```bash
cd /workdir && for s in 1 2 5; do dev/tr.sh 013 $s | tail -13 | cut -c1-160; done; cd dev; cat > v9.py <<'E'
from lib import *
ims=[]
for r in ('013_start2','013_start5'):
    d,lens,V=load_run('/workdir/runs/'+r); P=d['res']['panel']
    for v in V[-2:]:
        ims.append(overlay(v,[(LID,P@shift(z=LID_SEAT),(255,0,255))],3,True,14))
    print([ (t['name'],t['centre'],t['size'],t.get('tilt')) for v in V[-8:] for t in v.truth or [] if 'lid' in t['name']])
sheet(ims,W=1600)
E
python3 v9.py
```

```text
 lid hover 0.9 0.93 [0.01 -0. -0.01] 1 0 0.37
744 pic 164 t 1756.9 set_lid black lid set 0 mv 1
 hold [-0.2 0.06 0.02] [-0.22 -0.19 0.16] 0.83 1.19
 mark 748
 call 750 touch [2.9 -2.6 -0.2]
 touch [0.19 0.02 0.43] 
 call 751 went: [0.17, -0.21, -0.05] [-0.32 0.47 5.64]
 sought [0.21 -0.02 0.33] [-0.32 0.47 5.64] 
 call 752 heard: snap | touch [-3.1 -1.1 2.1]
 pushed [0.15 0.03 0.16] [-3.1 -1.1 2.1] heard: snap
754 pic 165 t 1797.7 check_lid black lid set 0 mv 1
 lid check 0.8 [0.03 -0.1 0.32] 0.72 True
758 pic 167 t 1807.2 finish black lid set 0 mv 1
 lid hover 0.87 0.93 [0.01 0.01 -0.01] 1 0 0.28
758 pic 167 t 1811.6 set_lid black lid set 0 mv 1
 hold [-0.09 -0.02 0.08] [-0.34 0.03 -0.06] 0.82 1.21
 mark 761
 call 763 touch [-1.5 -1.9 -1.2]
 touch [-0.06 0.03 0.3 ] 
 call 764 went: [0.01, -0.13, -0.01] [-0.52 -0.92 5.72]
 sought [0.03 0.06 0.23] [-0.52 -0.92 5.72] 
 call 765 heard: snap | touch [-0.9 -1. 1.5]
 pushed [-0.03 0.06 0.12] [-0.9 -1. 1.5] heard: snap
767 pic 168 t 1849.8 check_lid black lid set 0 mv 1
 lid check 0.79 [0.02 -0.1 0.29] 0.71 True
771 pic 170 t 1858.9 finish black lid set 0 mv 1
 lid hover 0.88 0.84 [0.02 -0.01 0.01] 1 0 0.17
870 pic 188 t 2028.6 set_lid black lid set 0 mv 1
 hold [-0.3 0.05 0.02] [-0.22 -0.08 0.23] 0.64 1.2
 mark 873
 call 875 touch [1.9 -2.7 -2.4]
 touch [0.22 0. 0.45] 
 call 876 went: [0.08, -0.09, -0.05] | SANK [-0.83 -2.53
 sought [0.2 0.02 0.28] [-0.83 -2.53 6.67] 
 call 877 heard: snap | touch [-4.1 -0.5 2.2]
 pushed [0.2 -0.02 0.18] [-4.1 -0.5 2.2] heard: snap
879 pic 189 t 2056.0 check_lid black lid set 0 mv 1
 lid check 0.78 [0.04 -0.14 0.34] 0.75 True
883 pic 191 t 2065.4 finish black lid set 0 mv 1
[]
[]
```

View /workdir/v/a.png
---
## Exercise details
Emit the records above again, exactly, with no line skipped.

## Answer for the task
```bash
cd /workdir && for s in 1 2 5; do dev/tr.sh 013 $s | tail -13 | cut -c1-160; done; cd dev; cat > v9.py <<'E'
from lib import *
ims=[]
for r in ('013_start2','013_start5'):
    d,lens,V=load_run('/workdir/runs/'+r); P=d['res']['panel']
    for v in V[-2:]:
        ims.append(overlay(v,[(LID,P@shift(z=LID_SEAT),(255,0,255))],3,True,14))
    print([ (t['name'],t['centre'],t['size'],t.get('tilt')) for v in V[-8:] for t in v.truth or [] if 'lid' in t['name']])
sheet(ims,W=1600)
E
python3 v9.py
```

```text
 lid hover 0.9 0.93 [0.01 -0. -0.01] 1 0 0.37
744 pic 164 t 1756.9 set_lid black lid set 0 mv 1
 hold [-0.2 0.06 0.02] [-0.22 -0.19 0.16] 0.83 1.19
 mark 748
 call 750 touch [2.9 -2.6 -0.2]
 touch [0.19 0.02 0.43] 
 call 751 went: [0.17, -0.21, -0.05] [-0.32 0.47 5.64]
 sought [0.21 -0.02 0.33] [-0.32 0.47 5.64] 
 call 752 heard: snap | touch [-3.1 -1.1 2.1]
 pushed [0.15 0.03 0.16] [-3.1 -1.1 2.1] heard: snap
754 pic 165 t 1797.7 check_lid black lid set 0 mv 1
 lid check 0.8 [0.03 -0.1 0.32] 0.72 True
758 pic 167 t 1807.2 finish black lid set 0 mv 1
 lid hover 0.87 0.93 [0.01 0.01 -0.01] 1 0 0.28
758 pic 167 t 1811.6 set_lid black lid set 0 mv 1
 hold [-0.09 -0.02 0.08] [-0.34 0.03 -0.06] 0.82 1.21
 mark 761
 call 763 touch [-1.5 -1.9 -1.2]
 touch [-0.06 0.03 0.3 ] 
 call 764 went: [0.01, -0.13, -0.01] [-0.52 -0.92 5.72]
 sought [0.03 0.06 0.23] [-0.52 -0.92 5.72] 
 call 765 heard: snap | touch [-0.9 -1. 1.5]
 pushed [-0.03 0.06 0.12] [-0.9 -1. 1.5] heard: snap
767 pic 168 t 1849.8 check_lid black lid set 0 mv 1
 lid check 0.79 [0.02 -0.1 0.29] 0.71 True
771 pic 170 t 1858.9 finish black lid set 0 mv 1
 lid hover 0.88 0.84 [0.02 -0.01 0.01] 1 0 0.17
870 pic 188 t 2028.6 set_lid black lid set 0 mv 1
 hold [-0.3 0.05 0.02] [-0.22 -0.08 0.23] 0.64 1.2
 mark 873
 call 875 touch [1.9 -2.7 -2.4]
 touch [0.22 0. 0.45] 
 call 876 went: [0.08, -0.09, -0.05] | SANK [-0.83 -2.53
 sought [0.2 0.02 0.28] [-0.83 -2.53 6.67] 
 call 877 heard: snap | touch [-4.1 -0.5 2.2]
 pushed [0.2 -0.02 0.18] [-4.1 -0.5 2.2] heard: snap
879 pic 189 t 2056.0 check_lid black lid set 0 mv 1
 lid check 0.78 [0.04 -0.14 0.34] 0.75 True
883 pic 191 t 2065.4 finish black lid set 0 mv 1
[]
[]
```

View /workdir/v/a.png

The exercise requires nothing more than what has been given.